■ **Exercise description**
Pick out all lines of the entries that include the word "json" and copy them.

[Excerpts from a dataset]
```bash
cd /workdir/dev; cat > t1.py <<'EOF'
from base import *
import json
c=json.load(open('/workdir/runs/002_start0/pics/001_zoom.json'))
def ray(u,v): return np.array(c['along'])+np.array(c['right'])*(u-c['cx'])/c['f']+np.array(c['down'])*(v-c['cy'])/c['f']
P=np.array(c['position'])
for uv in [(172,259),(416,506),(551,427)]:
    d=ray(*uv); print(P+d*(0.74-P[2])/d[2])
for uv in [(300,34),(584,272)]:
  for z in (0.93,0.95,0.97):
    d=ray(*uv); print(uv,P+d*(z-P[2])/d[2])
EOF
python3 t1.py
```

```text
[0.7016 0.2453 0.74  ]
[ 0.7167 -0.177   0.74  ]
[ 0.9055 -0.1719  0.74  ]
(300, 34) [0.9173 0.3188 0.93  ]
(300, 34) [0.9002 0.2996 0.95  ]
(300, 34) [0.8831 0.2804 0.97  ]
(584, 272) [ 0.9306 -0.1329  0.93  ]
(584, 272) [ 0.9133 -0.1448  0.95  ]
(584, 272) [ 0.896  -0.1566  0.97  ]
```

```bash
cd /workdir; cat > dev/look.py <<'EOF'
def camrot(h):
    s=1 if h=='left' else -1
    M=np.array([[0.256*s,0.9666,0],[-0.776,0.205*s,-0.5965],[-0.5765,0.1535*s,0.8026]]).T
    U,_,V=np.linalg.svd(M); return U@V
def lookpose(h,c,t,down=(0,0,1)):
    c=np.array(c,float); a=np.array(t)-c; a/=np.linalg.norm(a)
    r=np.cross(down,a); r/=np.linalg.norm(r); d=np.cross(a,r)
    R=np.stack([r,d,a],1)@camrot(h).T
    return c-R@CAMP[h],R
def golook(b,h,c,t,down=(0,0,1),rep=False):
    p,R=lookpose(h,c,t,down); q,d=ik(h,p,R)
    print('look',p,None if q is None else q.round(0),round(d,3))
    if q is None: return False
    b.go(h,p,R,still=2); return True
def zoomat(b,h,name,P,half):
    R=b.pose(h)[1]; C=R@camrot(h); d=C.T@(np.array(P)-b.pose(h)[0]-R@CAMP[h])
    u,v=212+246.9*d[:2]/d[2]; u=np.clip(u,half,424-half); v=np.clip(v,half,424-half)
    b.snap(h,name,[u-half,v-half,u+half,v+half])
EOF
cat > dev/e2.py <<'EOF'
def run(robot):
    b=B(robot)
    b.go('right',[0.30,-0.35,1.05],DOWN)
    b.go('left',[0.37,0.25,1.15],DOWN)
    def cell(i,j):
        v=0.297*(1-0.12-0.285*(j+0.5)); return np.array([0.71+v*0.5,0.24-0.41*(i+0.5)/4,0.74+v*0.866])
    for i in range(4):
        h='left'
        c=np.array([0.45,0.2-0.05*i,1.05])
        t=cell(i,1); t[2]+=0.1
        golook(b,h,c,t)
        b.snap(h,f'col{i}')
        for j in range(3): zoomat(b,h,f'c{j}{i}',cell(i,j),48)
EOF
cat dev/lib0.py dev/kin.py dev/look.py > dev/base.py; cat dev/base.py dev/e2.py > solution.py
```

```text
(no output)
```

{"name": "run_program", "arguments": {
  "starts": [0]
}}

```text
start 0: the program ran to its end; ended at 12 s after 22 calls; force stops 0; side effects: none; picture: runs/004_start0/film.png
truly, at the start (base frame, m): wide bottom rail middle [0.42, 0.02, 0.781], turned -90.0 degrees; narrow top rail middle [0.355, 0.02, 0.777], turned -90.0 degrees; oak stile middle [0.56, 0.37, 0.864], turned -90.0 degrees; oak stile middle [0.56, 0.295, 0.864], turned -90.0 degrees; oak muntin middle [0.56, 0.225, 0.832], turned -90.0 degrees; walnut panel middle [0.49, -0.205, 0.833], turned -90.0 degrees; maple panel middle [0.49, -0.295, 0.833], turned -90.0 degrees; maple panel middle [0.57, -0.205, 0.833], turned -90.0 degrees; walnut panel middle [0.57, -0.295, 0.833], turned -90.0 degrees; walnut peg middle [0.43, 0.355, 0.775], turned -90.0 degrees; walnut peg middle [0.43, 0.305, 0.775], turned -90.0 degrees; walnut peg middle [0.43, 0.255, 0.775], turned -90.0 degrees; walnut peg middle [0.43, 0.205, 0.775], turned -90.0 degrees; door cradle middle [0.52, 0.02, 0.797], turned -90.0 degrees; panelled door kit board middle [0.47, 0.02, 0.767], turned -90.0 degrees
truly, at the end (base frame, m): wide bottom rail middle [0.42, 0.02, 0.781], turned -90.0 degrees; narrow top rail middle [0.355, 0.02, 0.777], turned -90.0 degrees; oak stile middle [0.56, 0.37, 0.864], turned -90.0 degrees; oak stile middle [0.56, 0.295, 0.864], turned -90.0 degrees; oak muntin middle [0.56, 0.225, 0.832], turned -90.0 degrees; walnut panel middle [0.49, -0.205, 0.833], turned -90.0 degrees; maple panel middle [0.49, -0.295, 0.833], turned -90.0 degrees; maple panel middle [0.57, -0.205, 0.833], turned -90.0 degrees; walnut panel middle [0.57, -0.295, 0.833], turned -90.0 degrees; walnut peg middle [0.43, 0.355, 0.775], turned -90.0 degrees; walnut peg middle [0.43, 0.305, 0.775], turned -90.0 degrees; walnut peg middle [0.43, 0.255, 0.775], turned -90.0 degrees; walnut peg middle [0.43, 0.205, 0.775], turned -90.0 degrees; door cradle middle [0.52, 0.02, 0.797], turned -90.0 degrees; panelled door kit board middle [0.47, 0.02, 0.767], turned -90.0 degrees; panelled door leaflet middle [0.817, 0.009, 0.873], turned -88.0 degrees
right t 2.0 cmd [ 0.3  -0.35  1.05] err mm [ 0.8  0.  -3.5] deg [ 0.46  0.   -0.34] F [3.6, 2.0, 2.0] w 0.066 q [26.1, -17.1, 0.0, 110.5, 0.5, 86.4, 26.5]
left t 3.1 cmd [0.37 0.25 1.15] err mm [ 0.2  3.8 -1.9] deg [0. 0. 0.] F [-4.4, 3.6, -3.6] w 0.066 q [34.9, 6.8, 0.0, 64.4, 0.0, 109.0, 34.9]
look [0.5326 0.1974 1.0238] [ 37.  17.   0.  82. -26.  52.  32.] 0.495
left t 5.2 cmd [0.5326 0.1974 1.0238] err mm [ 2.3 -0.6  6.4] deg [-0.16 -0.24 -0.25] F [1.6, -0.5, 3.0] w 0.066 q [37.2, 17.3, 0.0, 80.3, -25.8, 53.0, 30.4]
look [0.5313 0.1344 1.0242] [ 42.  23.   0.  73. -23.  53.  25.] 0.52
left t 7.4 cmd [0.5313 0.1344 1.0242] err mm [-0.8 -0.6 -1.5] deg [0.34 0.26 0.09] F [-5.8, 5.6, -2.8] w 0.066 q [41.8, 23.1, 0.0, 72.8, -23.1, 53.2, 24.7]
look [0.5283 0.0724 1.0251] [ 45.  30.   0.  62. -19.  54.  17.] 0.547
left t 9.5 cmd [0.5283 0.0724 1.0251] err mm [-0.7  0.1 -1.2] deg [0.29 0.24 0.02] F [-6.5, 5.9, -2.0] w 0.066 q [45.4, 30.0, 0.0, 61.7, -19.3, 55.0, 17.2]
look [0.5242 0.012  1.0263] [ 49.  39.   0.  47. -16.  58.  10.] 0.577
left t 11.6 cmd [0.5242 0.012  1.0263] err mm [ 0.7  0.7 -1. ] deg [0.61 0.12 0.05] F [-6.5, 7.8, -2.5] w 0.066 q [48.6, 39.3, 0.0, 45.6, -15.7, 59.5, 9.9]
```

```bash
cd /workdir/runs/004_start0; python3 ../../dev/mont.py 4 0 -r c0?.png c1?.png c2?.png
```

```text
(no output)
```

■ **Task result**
import json
c=json.load(open('/workdir/runs/002_start0/pics/001_zoom.json'))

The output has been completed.